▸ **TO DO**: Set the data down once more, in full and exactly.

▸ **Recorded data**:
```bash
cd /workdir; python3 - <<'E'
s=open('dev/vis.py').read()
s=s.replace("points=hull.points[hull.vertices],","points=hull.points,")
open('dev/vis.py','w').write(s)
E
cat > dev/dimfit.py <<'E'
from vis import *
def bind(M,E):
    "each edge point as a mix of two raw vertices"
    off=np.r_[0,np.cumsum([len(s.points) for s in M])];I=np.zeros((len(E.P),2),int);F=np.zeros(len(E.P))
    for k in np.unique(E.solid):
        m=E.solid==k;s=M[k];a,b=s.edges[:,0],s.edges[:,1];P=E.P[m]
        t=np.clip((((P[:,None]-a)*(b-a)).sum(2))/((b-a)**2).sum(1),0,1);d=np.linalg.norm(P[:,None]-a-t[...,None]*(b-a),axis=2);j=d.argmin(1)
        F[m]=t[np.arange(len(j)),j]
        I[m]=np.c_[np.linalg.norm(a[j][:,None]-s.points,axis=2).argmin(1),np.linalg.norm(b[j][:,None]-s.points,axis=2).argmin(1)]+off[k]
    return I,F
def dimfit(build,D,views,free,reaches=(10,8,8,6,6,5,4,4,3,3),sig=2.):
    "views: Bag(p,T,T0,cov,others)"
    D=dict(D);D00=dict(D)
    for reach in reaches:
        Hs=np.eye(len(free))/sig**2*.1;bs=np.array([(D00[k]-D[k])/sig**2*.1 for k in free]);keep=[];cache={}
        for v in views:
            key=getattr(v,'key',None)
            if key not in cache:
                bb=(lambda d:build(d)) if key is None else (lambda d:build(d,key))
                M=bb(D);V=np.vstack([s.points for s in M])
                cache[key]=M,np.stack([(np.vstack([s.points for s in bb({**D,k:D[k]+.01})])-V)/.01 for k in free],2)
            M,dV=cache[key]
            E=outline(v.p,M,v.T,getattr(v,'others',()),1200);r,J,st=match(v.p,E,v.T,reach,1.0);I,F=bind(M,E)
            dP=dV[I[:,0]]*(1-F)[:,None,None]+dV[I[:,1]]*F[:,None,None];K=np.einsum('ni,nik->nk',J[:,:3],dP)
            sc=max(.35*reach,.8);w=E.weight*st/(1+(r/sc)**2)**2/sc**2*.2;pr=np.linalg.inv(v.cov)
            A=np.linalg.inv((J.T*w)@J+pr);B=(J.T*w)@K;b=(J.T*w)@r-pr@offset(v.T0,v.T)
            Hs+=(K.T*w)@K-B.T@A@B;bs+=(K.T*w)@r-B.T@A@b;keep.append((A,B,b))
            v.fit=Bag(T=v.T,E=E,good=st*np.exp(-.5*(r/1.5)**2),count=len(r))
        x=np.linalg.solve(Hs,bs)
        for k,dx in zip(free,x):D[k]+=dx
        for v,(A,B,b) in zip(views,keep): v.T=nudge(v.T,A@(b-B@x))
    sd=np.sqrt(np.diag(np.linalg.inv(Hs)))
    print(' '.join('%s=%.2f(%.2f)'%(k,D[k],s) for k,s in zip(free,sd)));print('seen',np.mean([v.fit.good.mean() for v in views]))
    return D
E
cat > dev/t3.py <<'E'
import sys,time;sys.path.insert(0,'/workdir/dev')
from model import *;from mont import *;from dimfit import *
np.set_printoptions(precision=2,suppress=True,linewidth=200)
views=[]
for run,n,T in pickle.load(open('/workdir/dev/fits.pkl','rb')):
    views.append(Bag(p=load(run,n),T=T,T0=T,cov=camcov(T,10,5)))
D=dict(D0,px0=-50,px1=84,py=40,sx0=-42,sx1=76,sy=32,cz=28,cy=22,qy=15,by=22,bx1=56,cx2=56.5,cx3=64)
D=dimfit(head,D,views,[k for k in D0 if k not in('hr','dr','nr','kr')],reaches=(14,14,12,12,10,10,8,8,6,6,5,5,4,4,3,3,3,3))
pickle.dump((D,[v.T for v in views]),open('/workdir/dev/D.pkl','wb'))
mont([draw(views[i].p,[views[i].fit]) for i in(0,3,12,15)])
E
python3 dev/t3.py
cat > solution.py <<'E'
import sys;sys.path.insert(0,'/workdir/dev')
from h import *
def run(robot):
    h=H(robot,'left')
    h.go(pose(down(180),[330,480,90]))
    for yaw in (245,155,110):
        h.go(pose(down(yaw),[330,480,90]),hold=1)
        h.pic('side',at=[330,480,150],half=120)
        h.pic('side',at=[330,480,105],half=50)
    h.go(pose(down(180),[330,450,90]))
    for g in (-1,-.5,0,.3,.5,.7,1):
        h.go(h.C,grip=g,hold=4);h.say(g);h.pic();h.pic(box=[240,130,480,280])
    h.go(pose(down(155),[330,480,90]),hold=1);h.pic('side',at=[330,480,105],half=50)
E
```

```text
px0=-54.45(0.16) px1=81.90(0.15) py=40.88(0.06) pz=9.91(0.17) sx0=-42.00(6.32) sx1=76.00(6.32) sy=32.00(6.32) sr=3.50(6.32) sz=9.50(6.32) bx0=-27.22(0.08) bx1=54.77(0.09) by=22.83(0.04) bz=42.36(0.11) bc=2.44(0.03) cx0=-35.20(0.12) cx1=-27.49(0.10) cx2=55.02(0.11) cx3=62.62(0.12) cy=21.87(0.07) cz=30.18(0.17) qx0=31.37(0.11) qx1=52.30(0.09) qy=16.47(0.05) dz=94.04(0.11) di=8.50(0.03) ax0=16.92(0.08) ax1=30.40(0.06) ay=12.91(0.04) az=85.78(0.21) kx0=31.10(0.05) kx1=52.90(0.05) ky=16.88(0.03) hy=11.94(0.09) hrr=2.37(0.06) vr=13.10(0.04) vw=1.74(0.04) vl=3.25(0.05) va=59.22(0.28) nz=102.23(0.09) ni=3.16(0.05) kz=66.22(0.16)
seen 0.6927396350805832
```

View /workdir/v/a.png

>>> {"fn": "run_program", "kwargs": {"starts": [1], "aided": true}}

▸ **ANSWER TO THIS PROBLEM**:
```bash
cd /workdir; python3 - <<'E'
s=open('dev/vis.py').read()
s=s.replace("points=hull.points[hull.vertices],","points=hull.points,")
open('dev/vis.py','w').write(s)
E
cat > dev/dimfit.py <<'E'
from vis import *
def bind(M,E):
    "each edge point as a mix of two raw vertices"
    off=np.r_[0,np.cumsum([len(s.points) for s in M])];I=np.zeros((len(E.P),2),int);F=np.zeros(len(E.P))
    for k in np.unique(E.solid):
        m=E.solid==k;s=M[k];a,b=s.edges[:,0],s.edges[:,1];P=E.P[m]
        t=np.clip((((P[:,None]-a)*(b-a)).sum(2))/((b-a)**2).sum(1),0,1);d=np.linalg.norm(P[:,None]-a-t[...,None]*(b-a),axis=2);j=d.argmin(1)
        F[m]=t[np.arange(len(j)),j]
        I[m]=np.c_[np.linalg.norm(a[j][:,None]-s.points,axis=2).argmin(1),np.linalg.norm(b[j][:,None]-s.points,axis=2).argmin(1)]+off[k]
    return I,F
def dimfit(build,D,views,free,reaches=(10,8,8,6,6,5,4,4,3,3),sig=2.):
    "views: Bag(p,T,T0,cov,others)"
    D=dict(D);D00=dict(D)
    for reach in reaches:
        Hs=np.eye(len(free))/sig**2*.1;bs=np.array([(D00[k]-D[k])/sig**2*.1 for k in free]);keep=[];cache={}
        for v in views:
            key=getattr(v,'key',None)
            if key not in cache:
                bb=(lambda d:build(d)) if key is None else (lambda d:build(d,key))
                M=bb(D);V=np.vstack([s.points for s in M])
                cache[key]=M,np.stack([(np.vstack([s.points for s in bb({**D,k:D[k]+.01})])-V)/.01 for k in free],2)
            M,dV=cache[key]
            E=outline(v.p,M,v.T,getattr(v,'others',()),1200);r,J,st=match(v.p,E,v.T,reach,1.0);I,F=bind(M,E)
            dP=dV[I[:,0]]*(1-F)[:,None,None]+dV[I[:,1]]*F[:,None,None];K=np.einsum('ni,nik->nk',J[:,:3],dP)
            sc=max(.35*reach,.8);w=E.weight*st/(1+(r/sc)**2)**2/sc**2*.2;pr=np.linalg.inv(v.cov)
            A=np.linalg.inv((J.T*w)@J+pr);B=(J.T*w)@K;b=(J.T*w)@r-pr@offset(v.T0,v.T)
            Hs+=(K.T*w)@K-B.T@A@B;bs+=(K.T*w)@r-B.T@A@b;keep.append((A,B,b))
            v.fit=Bag(T=v.T,E=E,good=st*np.exp(-.5*(r/1.5)**2),count=len(r))
        x=np.linalg.solve(Hs,bs)
        for k,dx in zip(free,x):D[k]+=dx
        for v,(A,B,b) in zip(views,keep): v.T=nudge(v.T,A@(b-B@x))
    sd=np.sqrt(np.diag(np.linalg.inv(Hs)))
    print(' '.join('%s=%.2f(%.2f)'%(k,D[k],s) for k,s in zip(free,sd)));print('seen',np.mean([v.fit.good.mean() for v in views]))
    return D
E
cat > dev/t3.py <<'E'
import sys,time;sys.path.insert(0,'/workdir/dev')
from model import *;from mont import *;from dimfit import *
np.set_printoptions(precision=2,suppress=True,linewidth=200)
views=[]
for run,n,T in pickle.load(open('/workdir/dev/fits.pkl','rb')):
    views.append(Bag(p=load(run,n),T=T,T0=T,cov=camcov(T,10,5)))
D=dict(D0,px0=-50,px1=84,py=40,sx0=-42,sx1=76,sy=32,cz=28,cy=22,qy=15,by=22,bx1=56,cx2=56.5,cx3=64)
D=dimfit(head,D,views,[k for k in D0 if k not in('hr','dr','nr','kr')],reaches=(14,14,12,12,10,10,8,8,6,6,5,5,4,4,3,3,3,3))
pickle.dump((D,[v.T for v in views]),open('/workdir/dev/D.pkl','wb'))
mont([draw(views[i].p,[views[i].fit]) for i in(0,3,12,15)])
E
python3 dev/t3.py
cat > solution.py <<'E'
import sys;sys.path.insert(0,'/workdir/dev')
from h import *
def run(robot):
    h=H(robot,'left')
    h.go(pose(down(180),[330,480,90]))
    for yaw in (245,155,110):
        h.go(pose(down(yaw),[330,480,90]),hold=1)
        h.pic('side',at=[330,480,150],half=120)
        h.pic('side',at=[330,480,105],half=50)
    h.go(pose(down(180),[330,450,90]))
    for g in (-1,-.5,0,.3,.5,.7,1):
        h.go(h.C,grip=g,hold=4);h.say(g);h.pic();h.pic(box=[240,130,480,280])
    h.go(pose(down(155),[330,480,90]),hold=1);h.pic('side',at=[330,480,105],half=50)
E
```

```text
px0=-54.45(0.16) px1=81.90(0.15) py=40.88(0.06) pz=9.91(0.17) sx0=-42.00(6.32) sx1=76.00(6.32) sy=32.00(6.32) sr=3.50(6.32) sz=9.50(6.32) bx0=-27.22(0.08) bx1=54.77(0.09) by=22.83(0.04) bz=42.36(0.11) bc=2.44(0.03) cx0=-35.20(0.12) cx1=-27.49(0.10) cx2=55.02(0.11) cx3=62.62(0.12) cy=21.87(0.07) cz=30.18(0.17) qx0=31.37(0.11) qx1=52.30(0.09) qy=16.47(0.05) dz=94.04(0.11) di=8.50(0.03) ax0=16.92(0.08) ax1=30.40(0.06) ay=12.91(0.04) az=85.78(0.21) kx0=31.10(0.05) kx1=52.90(0.05) ky=16.88(0.03) hy=11.94(0.09) hrr=2.37(0.06) vr=13.10(0.04) vw=1.74(0.04) vl=3.25(0.05) va=59.22(0.28) nz=102.23(0.09) ni=3.16(0.05) kz=66.22(0.16)
seen 0.6927396350805832
```

View /workdir/v/a.png

>>> {"fn": "run_program", "kwargs": {"starts": [1], "aided": true}}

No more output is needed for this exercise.